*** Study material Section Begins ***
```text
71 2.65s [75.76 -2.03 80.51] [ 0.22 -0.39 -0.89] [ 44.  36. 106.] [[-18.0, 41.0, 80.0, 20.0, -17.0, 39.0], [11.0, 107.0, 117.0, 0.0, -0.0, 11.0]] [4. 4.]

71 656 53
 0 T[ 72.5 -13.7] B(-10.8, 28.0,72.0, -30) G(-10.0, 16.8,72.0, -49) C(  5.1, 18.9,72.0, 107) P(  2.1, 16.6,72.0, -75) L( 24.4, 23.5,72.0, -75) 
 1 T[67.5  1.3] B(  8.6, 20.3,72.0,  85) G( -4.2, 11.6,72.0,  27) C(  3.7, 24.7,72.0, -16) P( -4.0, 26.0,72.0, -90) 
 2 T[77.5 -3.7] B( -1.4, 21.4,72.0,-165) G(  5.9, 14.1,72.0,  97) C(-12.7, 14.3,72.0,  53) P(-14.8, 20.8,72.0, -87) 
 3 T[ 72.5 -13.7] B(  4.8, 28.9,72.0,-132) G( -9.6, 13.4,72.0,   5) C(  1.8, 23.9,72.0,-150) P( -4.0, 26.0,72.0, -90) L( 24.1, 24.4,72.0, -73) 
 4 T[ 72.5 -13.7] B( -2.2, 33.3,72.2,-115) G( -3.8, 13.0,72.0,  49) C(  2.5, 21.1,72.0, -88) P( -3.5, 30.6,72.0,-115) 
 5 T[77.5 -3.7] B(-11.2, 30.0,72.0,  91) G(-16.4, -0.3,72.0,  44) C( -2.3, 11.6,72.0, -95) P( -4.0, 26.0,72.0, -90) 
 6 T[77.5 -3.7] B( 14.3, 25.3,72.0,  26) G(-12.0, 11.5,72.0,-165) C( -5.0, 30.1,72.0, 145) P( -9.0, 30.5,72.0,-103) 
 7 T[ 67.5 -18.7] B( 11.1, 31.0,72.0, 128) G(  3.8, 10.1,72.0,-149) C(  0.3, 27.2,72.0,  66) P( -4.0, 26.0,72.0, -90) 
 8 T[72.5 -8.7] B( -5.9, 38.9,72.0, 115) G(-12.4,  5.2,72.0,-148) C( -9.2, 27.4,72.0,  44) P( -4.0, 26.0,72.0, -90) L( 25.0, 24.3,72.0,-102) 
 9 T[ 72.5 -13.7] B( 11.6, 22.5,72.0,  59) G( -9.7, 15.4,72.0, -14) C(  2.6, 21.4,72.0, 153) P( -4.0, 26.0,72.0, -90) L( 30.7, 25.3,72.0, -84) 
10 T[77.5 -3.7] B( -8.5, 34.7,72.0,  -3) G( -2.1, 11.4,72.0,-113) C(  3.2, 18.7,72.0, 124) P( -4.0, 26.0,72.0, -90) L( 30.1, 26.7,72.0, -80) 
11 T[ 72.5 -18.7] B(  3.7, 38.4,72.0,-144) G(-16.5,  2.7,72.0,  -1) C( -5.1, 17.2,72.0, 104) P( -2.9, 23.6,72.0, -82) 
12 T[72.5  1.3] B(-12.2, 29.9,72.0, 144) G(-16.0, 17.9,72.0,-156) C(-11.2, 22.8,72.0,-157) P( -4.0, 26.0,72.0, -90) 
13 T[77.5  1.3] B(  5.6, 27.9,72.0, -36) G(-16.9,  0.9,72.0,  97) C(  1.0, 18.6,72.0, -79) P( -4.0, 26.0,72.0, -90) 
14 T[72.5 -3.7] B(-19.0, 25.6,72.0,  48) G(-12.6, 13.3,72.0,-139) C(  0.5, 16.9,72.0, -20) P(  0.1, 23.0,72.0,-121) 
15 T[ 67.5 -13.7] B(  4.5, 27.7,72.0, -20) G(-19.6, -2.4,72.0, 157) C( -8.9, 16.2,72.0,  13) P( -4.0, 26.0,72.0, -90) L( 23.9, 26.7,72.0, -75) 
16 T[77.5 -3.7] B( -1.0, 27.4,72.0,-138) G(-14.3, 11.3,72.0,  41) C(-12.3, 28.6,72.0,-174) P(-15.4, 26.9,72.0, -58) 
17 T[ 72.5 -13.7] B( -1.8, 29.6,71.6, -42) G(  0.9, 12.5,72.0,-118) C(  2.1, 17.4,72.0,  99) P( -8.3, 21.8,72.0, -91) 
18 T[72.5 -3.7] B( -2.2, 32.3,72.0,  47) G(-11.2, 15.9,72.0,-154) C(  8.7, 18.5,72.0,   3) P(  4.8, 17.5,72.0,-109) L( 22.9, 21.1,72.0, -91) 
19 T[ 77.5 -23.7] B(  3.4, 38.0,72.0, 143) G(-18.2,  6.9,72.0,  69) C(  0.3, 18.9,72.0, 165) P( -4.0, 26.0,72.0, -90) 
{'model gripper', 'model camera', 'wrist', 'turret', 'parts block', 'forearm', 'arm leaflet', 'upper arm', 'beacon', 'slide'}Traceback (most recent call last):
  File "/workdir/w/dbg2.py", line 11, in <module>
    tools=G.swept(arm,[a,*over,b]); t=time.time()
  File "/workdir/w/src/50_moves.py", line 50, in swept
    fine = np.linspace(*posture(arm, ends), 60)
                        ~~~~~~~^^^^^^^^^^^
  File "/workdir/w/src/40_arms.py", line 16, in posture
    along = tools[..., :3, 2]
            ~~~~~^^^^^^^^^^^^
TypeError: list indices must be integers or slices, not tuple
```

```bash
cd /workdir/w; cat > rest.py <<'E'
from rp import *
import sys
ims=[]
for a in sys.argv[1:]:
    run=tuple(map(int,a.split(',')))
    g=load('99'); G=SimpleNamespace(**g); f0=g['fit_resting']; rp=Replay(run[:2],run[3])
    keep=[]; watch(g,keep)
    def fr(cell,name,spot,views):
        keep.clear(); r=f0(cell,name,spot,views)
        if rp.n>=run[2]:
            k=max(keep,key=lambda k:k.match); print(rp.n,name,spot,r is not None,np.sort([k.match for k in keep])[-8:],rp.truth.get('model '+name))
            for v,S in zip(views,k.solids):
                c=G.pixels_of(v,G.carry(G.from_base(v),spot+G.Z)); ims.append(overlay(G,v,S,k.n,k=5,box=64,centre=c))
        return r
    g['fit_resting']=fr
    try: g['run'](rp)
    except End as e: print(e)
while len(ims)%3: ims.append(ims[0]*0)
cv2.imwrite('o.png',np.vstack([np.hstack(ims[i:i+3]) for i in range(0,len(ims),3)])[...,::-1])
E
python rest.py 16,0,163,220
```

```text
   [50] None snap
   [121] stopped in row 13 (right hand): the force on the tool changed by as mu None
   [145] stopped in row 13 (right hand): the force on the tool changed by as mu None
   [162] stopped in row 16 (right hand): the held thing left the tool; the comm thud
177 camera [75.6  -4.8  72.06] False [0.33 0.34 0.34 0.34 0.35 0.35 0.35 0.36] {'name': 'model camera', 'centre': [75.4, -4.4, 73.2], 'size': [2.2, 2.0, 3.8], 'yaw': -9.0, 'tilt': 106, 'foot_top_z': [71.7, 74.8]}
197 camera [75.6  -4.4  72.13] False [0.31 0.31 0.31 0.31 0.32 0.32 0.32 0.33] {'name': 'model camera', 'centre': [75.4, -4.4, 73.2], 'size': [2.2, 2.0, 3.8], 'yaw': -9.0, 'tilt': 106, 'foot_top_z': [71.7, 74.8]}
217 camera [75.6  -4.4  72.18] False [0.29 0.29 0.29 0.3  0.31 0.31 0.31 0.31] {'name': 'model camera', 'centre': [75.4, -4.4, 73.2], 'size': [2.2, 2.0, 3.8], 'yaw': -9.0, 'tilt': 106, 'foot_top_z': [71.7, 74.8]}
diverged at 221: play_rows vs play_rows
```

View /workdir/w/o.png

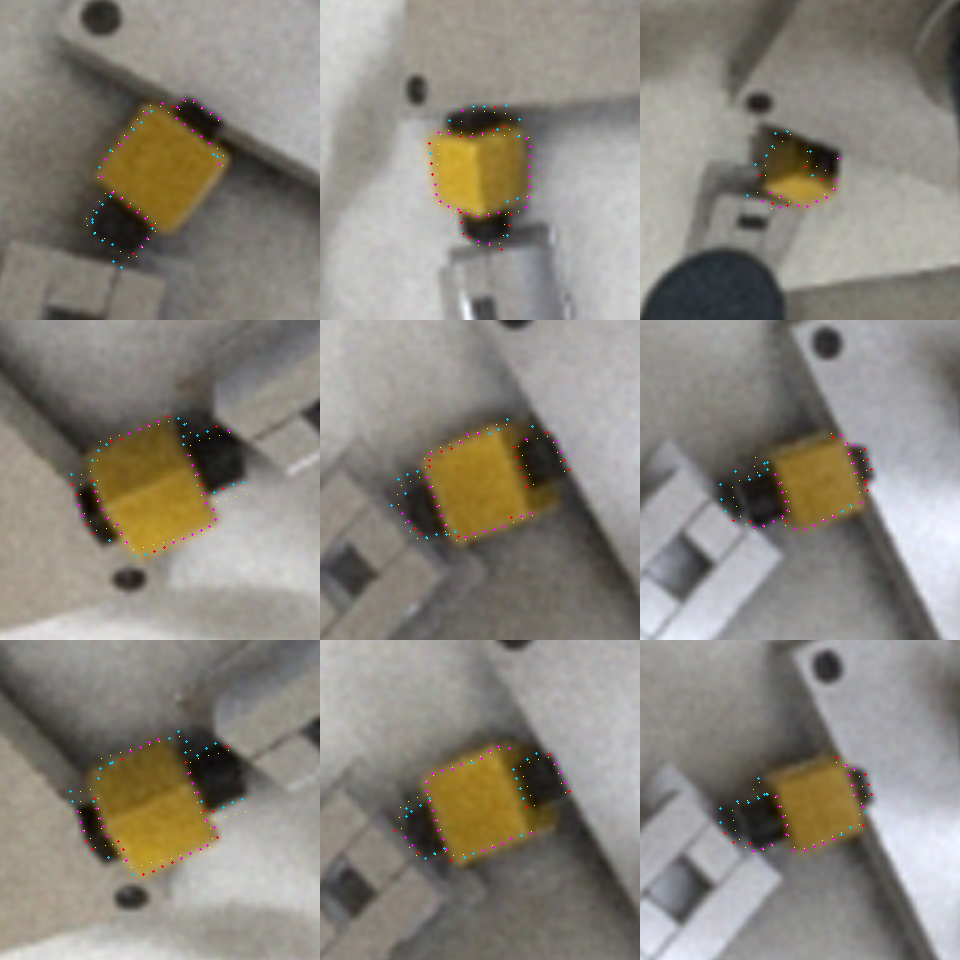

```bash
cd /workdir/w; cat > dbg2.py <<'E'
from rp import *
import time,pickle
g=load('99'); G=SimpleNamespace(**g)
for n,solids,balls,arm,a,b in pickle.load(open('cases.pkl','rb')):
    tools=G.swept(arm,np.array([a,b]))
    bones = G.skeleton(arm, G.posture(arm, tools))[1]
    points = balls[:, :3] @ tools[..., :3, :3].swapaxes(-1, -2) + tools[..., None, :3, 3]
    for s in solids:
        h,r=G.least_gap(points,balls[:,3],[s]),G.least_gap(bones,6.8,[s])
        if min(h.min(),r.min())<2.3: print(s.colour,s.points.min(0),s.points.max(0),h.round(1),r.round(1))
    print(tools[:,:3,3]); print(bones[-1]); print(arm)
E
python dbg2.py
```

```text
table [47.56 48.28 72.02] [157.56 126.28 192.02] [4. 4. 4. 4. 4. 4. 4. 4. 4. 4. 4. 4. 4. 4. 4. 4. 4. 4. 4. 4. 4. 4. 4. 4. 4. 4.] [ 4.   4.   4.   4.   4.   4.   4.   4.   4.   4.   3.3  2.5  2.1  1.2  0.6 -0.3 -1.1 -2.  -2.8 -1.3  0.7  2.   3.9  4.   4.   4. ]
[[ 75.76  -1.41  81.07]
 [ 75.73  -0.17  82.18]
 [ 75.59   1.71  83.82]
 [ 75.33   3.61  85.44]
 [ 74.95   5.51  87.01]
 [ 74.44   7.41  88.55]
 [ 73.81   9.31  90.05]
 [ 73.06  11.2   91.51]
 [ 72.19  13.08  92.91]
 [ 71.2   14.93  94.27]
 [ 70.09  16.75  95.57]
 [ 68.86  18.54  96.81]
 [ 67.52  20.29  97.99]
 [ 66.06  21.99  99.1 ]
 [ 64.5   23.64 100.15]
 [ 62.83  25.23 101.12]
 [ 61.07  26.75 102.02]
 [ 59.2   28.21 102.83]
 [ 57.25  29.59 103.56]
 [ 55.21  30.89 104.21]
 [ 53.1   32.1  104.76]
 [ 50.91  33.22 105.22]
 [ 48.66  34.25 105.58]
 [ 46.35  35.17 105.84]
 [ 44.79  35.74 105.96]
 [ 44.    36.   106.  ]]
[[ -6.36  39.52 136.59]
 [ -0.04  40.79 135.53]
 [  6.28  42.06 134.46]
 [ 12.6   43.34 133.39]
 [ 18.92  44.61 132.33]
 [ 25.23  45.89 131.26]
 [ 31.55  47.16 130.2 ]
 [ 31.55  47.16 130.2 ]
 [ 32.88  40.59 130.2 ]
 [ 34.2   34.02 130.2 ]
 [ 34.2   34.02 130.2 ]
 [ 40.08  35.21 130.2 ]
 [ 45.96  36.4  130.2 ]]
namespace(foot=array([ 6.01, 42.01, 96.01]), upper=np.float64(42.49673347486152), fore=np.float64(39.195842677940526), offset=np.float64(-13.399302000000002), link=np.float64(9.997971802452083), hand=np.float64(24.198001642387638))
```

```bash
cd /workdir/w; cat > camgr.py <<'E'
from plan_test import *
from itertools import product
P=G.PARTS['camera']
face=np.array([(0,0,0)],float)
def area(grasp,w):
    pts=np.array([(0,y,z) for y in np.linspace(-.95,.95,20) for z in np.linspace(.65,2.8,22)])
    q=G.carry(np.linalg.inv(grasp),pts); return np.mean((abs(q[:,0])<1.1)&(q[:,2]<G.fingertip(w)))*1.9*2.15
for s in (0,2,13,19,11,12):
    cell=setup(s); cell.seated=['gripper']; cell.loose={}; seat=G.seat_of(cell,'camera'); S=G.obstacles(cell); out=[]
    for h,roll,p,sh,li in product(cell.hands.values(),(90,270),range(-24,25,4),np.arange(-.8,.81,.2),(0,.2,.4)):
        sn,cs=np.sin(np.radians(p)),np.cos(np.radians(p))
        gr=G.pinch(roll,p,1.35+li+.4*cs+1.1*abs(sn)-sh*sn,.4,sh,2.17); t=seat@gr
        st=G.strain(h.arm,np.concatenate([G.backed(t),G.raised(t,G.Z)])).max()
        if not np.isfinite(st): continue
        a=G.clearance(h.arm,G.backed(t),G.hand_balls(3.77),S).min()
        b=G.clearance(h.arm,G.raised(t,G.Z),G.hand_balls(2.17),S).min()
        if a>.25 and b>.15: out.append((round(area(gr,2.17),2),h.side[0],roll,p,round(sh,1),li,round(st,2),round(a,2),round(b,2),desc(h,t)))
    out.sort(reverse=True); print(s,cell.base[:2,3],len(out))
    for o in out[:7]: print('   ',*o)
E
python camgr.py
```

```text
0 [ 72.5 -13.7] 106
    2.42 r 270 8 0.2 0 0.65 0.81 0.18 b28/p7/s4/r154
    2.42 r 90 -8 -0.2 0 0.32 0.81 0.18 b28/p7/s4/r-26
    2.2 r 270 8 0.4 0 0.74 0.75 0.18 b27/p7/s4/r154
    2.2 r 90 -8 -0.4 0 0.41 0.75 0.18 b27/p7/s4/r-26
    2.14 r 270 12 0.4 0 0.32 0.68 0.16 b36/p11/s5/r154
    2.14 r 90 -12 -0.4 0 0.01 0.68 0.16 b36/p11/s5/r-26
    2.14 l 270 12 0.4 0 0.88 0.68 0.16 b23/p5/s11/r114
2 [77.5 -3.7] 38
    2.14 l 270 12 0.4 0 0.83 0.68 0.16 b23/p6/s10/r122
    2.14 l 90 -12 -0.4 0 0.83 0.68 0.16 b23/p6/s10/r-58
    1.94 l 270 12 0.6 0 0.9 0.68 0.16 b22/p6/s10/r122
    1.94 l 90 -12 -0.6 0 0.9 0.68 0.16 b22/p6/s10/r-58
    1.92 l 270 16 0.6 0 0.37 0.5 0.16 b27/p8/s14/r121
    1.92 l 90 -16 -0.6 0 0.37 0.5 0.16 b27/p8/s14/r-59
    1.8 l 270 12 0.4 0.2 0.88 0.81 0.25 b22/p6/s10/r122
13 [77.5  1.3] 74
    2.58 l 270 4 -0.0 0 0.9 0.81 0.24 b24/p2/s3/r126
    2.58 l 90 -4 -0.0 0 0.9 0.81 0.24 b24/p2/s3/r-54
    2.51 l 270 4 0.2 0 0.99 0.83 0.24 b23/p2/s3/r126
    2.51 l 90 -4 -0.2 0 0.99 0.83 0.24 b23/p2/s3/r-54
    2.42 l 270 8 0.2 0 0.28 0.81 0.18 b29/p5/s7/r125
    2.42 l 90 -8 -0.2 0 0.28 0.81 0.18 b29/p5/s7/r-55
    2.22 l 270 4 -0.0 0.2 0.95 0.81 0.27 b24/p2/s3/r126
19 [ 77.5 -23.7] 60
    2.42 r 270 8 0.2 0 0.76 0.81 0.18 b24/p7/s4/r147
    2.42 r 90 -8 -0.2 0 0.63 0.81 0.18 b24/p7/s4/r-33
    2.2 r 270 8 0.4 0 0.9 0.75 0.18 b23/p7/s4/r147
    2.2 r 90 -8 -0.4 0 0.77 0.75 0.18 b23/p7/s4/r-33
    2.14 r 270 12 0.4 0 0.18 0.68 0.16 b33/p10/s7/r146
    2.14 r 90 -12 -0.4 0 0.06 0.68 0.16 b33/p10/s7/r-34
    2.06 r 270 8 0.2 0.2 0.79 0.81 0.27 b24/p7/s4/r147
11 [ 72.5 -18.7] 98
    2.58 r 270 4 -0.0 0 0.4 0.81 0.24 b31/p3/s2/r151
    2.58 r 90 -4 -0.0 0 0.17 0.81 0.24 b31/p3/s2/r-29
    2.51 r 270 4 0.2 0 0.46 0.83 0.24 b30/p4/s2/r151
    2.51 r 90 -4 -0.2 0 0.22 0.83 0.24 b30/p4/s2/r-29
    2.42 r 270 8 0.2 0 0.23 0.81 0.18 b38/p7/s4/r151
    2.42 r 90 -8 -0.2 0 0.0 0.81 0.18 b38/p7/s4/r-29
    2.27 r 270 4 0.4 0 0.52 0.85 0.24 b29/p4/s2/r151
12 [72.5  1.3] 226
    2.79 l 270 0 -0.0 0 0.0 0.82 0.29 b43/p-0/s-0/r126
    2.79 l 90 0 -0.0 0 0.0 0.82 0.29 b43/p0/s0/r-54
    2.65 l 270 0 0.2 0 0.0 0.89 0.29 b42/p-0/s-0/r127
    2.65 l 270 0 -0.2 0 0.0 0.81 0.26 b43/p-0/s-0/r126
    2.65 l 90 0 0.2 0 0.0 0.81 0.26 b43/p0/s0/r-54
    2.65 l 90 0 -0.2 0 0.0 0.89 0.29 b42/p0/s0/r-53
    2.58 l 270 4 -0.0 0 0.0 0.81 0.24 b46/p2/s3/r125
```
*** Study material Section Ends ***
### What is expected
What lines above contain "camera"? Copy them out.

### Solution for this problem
{'model gripper', 'model camera', 'wrist', 'turret', 'parts block', 'forearm', 'arm leaflet', 'upper arm', 'beacon', 'slide'}Traceback (most recent call last):
177 camera [75.6  -4.8  72.06] False [0.33 0.34 0.34 0.34 0.35 0.35 0.35 0.36] {'name': 'model camera', 'centre': [75.4, -4.4, 73.2], 'size': [2.2, 2.0, 3.8], 'yaw': -9.0, 'tilt': 106, 'foot_top_z': [71.7, 74.8]}
197 camera [75.6  -4.4  72.13] False [0.31 0.31 0.31 0.31 0.32 0.32 0.32 0.33] {'name': 'model camera', 'centre': [75.4, -4.4, 73.2], 'size': [2.2, 2.0, 3.8], 'yaw': -9.0, 'tilt': 106, 'foot_top_z': [71.7, 74.8]}
217 camera [75.6  -4.4  72.18] False [0.29 0.29 0.29 0.3  0.31 0.31 0.31 0.31] {'name': 'model camera', 'centre': [75.4, -4.4, 73.2], 'size': [2.2, 2.0, 3.8], 'yaw': -9.0, 'tilt': 106, 'foot_top_z': [71.7, 74.8]}
P=G.PARTS['camera']
    cell=setup(s); cell.seated=['gripper']; cell.loose={}; seat=G.seat_of(cell,'camera'); S=G.obstacles(cell); out=[]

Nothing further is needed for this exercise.